Vom 2.-4. Februar 2017 hielten das Geschichtsinstitut der Russischen Akademie der Wissenschaften und die OGSTU die neunte wissenschaftlich-bildende Konferenz unter dem Titel „Menschen und Schicksale des russischen Exils“ ab. Im Laufe zweier Arbeitstage hielten ungefähr 30 Wissenschaftler verschiedener wissenschaftlicher Einrichtungen Russlands aber auch ausländischer Forscher aus Litauen, Tschechien sowie der Ukraine ihre Vorträge.

 Der Schwerpunkt lag in diesem Jahr auf der Tätigkeit und den Errungenschaften russischer Professuren und pädagogischer Arbeitsgruppen im Ausland. Dabei galt die besondere Aufmerksamkeit der Erziehung der heranwachsenden Generation in russischer Tradition, in der Orthodoxie und der Treue zur russischen Heimat.

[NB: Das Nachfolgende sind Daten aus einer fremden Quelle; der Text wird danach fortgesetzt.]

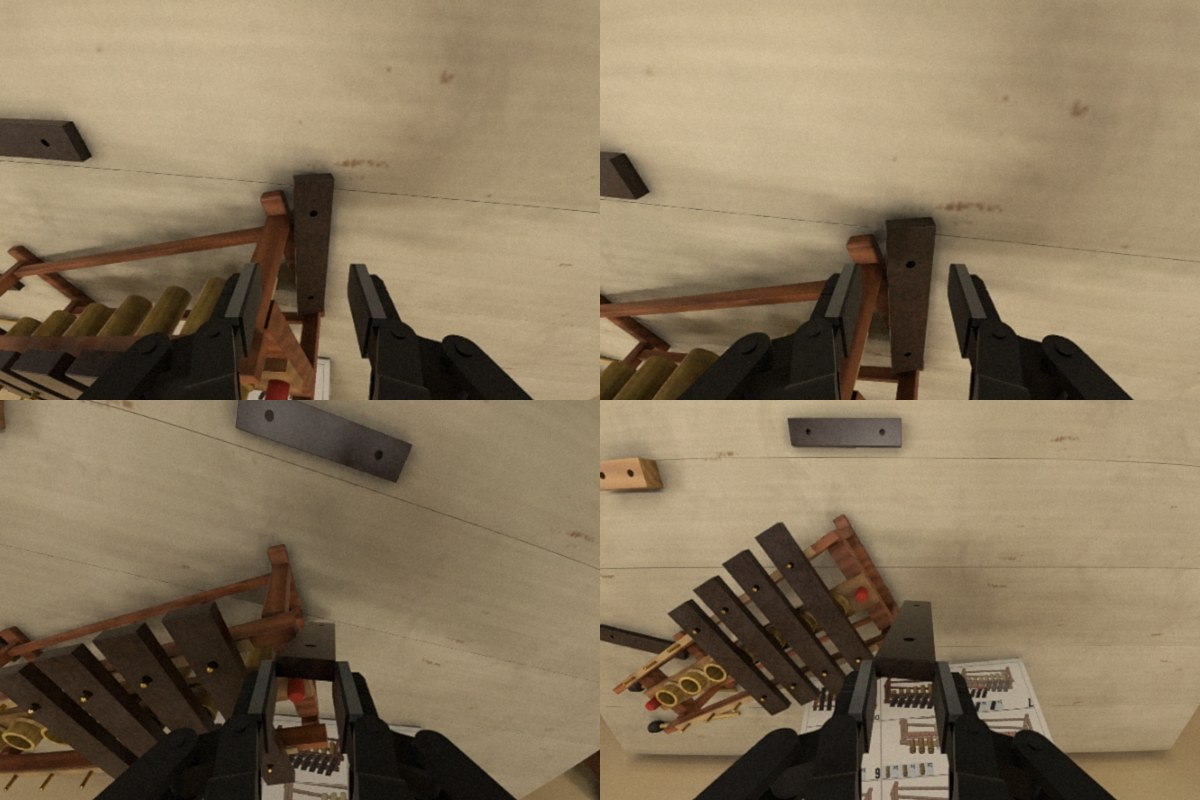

Die verfolgten russischen Emigranten leisteten mit ihren Formen wissenschaftlicher Tätigkeit ihren Beitrag zum wissenschaftlichen Leben der Länder, in denen sie sich nach dem Willen des Schicksals befanden. Sie nahmen teil an der Forschung im Kampf mit Krebs, verbesserten das Dialyse- und tomografische Verfahren, veröffentlichten herausragende Arbeiten zu Histologie und Embryologie. Russische Musiker haben im Ausland nicht nur die Traditionen der russischen Musik bewahrt, sondern auch Hochschulen für Musik eröffnet sowie die lokale Kultur mit ihrer musikalischen Bildung bereichert.

 Am dritten Arbeitstag der Konferenz wurde ein runder Tisch abgehalten, an dem Fragen zur Veröffentlichung und Erläuterung von persönlichen Dokumenten aufgeworfen wurden. Denn in der biografischen Erforschung spielen die Quellen aus persönlicher Feder eine wesentliche Rolle. Ihre Suche, Bekanntmachung in wissenschaftlichen Kreisen und Veröffentlichung gehören zu dem Prozess, der den Biografen in seinem schöpferischen Leben begleitet.

In den drei Tagen nahmen 63 Menschen teil. Insgesamt gab es 27 Vorträge.